Karena, marginal prospensity to consume (MPC) rumah tangga miskin tinggi, misal program
kartu sembako, kartu prakerja.
Selain itu, kebijakan fiskal dari sisi penerimaan yaitu stimulus untuk sektor terdampak. Menteri
Keuangan juga telah mengumumkan pajak hotel dan restoran dibayari pemerintah dengan DAK
(dana alokasi khusus). Total DAK mencapai Rp3,3 triliun. Itu sebagai kompensasi tutupnya
kunjungan wisman Tiongkok. Ini diharapkan menjadi angin segar meskipun kompensasi
pemerintah ke daerah belum tentu seimbang karena PAD bisa saja lebih besar yang diterima
daerah.

Saat ini, pergerakan penyebaran virus korona begitu cepat bahkan sudah menyebar luas. Untuk
itu, kebijakan fiskal baik dari sisi pengeluaran maupun dari sisi penerimaan akan senantiasa
bergerak untuk menyesuaikan dengan perkembangan dari wabah korona ini.

Kedua, keberpihakan sektor riil dengan mempercepat reformasi struktural guna pengembangan
industri domestik. Pemerintah merespons kebijakan jangka pendek dengan tetap memperhatikan
kebijakan yang bersifat struktural dan berdimensi panjang.
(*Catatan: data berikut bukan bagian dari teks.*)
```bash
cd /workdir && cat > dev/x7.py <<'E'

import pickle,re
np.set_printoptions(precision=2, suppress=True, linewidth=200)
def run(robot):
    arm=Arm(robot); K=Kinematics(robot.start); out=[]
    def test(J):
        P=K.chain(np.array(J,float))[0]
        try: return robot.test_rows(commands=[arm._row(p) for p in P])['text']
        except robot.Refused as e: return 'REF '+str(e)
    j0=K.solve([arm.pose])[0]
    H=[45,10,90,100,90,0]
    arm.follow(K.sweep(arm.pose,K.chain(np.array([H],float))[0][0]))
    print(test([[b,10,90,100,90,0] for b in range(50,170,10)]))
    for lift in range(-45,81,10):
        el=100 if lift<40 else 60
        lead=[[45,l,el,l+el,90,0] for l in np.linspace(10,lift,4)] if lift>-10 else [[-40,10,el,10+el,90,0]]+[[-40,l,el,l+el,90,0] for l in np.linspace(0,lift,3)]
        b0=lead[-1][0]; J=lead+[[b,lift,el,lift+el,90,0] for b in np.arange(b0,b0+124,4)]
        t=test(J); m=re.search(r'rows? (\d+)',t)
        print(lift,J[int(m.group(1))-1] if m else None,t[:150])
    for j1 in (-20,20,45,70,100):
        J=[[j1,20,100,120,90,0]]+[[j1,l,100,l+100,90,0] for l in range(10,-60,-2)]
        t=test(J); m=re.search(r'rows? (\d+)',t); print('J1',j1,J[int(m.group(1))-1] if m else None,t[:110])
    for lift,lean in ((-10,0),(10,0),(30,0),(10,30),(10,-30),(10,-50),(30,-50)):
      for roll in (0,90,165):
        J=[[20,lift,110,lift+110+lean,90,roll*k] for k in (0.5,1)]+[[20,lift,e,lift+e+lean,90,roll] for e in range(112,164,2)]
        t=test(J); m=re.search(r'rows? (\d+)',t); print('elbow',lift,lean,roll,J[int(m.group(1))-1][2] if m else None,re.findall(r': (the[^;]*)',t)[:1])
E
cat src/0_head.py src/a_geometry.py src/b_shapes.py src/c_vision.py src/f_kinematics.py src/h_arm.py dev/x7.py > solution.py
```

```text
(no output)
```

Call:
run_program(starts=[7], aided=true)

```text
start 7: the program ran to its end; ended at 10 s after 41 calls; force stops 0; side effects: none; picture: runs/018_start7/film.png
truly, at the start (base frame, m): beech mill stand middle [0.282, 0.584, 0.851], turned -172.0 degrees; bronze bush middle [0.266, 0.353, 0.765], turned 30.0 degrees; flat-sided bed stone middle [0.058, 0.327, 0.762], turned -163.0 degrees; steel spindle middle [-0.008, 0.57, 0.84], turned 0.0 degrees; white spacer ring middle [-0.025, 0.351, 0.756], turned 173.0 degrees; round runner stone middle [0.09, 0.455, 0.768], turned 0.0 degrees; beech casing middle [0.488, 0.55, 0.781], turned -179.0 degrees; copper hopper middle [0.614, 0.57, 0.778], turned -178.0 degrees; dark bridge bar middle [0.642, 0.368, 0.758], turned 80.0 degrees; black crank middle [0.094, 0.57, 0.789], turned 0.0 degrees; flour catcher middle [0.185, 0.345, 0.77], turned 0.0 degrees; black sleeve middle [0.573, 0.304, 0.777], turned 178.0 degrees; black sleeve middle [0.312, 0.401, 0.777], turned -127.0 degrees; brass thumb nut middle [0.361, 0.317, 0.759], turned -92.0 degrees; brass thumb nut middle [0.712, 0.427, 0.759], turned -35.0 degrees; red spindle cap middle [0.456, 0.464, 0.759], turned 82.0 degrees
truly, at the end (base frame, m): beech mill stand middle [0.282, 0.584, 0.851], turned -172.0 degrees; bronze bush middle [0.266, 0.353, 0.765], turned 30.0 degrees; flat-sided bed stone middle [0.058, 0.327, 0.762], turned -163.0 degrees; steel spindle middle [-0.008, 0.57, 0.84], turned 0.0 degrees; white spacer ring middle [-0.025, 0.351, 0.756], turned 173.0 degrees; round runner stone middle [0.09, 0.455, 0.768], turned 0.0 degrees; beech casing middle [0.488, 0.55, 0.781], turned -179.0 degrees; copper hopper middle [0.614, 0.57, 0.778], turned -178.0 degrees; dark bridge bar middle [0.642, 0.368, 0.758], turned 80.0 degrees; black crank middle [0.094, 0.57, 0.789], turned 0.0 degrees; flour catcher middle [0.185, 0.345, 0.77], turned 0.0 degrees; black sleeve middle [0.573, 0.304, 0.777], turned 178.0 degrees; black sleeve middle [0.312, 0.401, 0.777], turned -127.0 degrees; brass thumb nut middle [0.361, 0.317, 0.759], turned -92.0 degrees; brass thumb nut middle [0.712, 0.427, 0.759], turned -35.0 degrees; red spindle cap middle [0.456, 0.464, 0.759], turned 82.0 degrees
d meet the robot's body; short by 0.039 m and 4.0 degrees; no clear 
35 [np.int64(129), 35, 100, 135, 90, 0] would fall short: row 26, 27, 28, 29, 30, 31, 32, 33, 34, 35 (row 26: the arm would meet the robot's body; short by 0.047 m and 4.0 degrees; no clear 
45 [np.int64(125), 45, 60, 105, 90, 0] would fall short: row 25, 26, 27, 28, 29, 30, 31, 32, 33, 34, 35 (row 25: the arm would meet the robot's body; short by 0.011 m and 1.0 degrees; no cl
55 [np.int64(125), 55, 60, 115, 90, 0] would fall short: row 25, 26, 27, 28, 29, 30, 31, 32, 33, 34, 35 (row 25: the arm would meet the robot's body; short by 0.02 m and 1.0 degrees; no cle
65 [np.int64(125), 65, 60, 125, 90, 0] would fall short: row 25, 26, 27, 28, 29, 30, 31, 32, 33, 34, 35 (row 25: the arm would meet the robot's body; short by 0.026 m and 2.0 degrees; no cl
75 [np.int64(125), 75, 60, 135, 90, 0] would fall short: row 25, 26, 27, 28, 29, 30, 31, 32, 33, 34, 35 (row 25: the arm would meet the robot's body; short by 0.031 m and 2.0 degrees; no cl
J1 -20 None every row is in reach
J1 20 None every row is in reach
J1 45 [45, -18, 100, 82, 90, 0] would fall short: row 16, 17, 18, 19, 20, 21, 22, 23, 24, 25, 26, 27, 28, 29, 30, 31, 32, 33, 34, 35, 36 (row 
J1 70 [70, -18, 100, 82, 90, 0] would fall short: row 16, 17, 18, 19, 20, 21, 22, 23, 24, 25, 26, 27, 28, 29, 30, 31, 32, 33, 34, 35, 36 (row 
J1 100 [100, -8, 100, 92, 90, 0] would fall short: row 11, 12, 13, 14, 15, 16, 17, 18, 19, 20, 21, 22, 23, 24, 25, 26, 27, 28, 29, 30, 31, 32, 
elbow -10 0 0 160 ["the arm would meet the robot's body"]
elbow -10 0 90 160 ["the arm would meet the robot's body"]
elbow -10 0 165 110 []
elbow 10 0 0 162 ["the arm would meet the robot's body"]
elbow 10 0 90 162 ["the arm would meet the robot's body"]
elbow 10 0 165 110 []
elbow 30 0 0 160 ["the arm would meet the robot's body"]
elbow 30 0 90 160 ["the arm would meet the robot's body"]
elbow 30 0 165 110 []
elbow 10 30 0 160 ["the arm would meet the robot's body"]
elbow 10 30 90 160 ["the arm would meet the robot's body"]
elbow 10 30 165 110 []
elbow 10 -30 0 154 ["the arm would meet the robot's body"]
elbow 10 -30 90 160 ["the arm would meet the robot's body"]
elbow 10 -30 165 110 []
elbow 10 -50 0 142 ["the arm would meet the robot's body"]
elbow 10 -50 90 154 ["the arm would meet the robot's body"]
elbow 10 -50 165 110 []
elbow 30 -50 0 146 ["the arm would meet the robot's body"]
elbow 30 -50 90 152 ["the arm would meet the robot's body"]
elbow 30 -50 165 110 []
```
Di antaranya, dengan menginisiasi
omnibus law RUU Cipta kerja dan perpajakan.

Kementerian Perdagangan perlu melakukan relaksasi bagi kebijakan impor bahan baku untuk
kebutuhan industri. Penyebaran wabah virus korona telah membuat operasional banyak
perusahaan menjadi terganggu karena kekurangan bahan baku baik impor maupun dalam negeri.
Apabila tak segera direspons dengan baik, pada akhirnya akan membuat sektor produksi turut
terhambat. Hal itu berimplikasi pada meningkatnya harga yang nantinya bakal menaikkan tingkat
inflasi.

Ketiga, kebijakan moneter dan makro prudential melalui kebijakan akomodatif, operasi moneter
mendukung ketersediaan likuiditas, dan menjaga stabilitas nilai tukar dan suku bunga. Bank
Indonesia sudah bergerak cepat dengan mengeluarkan langkah lanjutan penguatan kebijakan
menurunkan suku bunga acuan. OJK juga melakukan pelonggaran bauran kebijakan untuk
membantu sektor-sektor keuangan yang terdampak.

Keempat, Kebijakan sektor keuangan melalui upaya tetap menjaga kepercayaan, menjaga
likuiditas, dan memperkuat ketahanan.
Kita sama-sama berharap dan tetap berfikir positif serta optimistis virus korona ini tidak terlalu
lama. Mitigasi risiko yang dilakukan pemerintah harus diimbangi dengan upaya optimal dalam
mengatasi musuh terbesar masyarakat Indonesia saat ini, yaitu rasa ketakutan dan kepanikan.

Komunikasi pemerintah yang cepat dan tepat perlu dilakukan. Terutama, terkait langkah-langkah
yang diambil untuk menurunkan risiko penyebaran dan percepatan penanganan penderita covid-
19. Serta, menjaga stabilitas harga dan ketersediaan kebutuhan masyarakat.